Сейчас не плакала, просто расстроилась, что только к концу дня про Тамару Алексеевну вспомнила. Да и то не сама. Как не вспомнить было, если испугалась, когда сказали, засуетилась – а что, если и мы, что, если и с нами? Ведь она могла в школу и без детей ходить, бумаги какие-то заполнять, скажем – мы ведь, учителя, не сразу на карантин ушли, ходили, указаний ждали, а всё не было. Не сталкивались ли мы в коридоре? Не заходила ли я в учительскую, когда она сидела?
Нет.
Вроде нет.
И дел общих не было.
Мы вообще разные, нас её старость разделяла.

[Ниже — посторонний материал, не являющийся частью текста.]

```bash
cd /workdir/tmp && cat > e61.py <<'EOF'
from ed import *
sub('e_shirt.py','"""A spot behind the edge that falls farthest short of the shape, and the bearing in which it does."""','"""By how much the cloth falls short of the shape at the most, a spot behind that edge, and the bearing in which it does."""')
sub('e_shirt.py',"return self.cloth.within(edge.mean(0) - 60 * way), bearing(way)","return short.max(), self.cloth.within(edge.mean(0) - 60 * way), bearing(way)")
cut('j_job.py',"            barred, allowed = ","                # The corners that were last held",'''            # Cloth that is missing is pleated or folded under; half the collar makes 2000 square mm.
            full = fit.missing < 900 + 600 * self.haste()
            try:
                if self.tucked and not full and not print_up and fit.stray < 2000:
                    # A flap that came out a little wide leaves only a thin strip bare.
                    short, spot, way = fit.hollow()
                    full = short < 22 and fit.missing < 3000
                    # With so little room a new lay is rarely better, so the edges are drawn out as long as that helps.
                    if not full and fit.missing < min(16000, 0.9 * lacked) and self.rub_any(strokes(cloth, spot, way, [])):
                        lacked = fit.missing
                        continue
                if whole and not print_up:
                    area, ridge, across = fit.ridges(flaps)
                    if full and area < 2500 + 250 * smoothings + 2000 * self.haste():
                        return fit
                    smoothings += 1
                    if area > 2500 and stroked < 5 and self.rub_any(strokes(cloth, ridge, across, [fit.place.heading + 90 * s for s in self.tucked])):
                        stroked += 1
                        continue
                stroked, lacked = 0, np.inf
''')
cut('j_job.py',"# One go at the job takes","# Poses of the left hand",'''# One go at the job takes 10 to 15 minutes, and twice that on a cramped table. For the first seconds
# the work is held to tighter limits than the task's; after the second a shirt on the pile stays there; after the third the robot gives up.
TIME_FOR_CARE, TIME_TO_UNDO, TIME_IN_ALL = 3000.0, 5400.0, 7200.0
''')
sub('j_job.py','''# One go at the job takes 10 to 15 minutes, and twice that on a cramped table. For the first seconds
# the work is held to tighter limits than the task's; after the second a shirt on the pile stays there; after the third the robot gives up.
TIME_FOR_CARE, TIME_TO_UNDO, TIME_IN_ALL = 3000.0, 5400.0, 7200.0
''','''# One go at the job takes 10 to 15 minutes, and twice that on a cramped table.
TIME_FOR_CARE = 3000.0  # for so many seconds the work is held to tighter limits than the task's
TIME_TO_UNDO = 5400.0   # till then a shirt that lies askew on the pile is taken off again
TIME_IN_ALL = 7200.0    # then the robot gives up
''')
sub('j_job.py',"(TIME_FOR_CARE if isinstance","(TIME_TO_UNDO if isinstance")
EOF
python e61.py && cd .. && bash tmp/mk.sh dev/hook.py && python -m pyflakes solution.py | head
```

Не могу лица́ вспомнить, память соскакивает, как шнурок с крючка на ботинке – всё никак, никак, и чем больше нервничаешь, тем дольше будешь обуваться.
А теперь что?
Теперь ничего не сделаешь.
Встретимся после, друг на друга посмотрим, припоминая.
У неё лицо изменится, осунется от горя.
А моё?
Моё нет. Наверняка нет.
Ваня спит, а я опять не могу – тихонько выхожу в ванную, прихватив телефон.
Там Илья.
надеюсь, вы ещё не спите
нужна запятая?
вроде да
иногда вроде просто, а задумываюсь. сомневаюсь, точно ли правильно, потом сам зачёркиваю, и получается, что в первый раз правильно подумал.
у вас такое бывает?
Не знаю, что ответить. Отвечать ли? Фаина Георгиевна точно скажет, что непедагогично – разговаривать ночью с учеником, преступно почти. Но если просто разговаривать – в чём преступление? Да и не разговор, а так, переписка. В моём детстве это и ничем плохим не считалось – тогда у всех только появились телефоны, а «Мегафон» сделал акцию – сто бесплатных эсэмэсок или что-то такое. Вот все и переписывались. Помню, что по утрам писала парню по имени Женя – он учился где-то в Подмосковье, но ему не нравилось. Говорил, что кругом мажорные ублюдки, что бесит всё, что хочется переехать, но родители застряли надолго. А там в Москву можно только в выходные ездить, и то далеко.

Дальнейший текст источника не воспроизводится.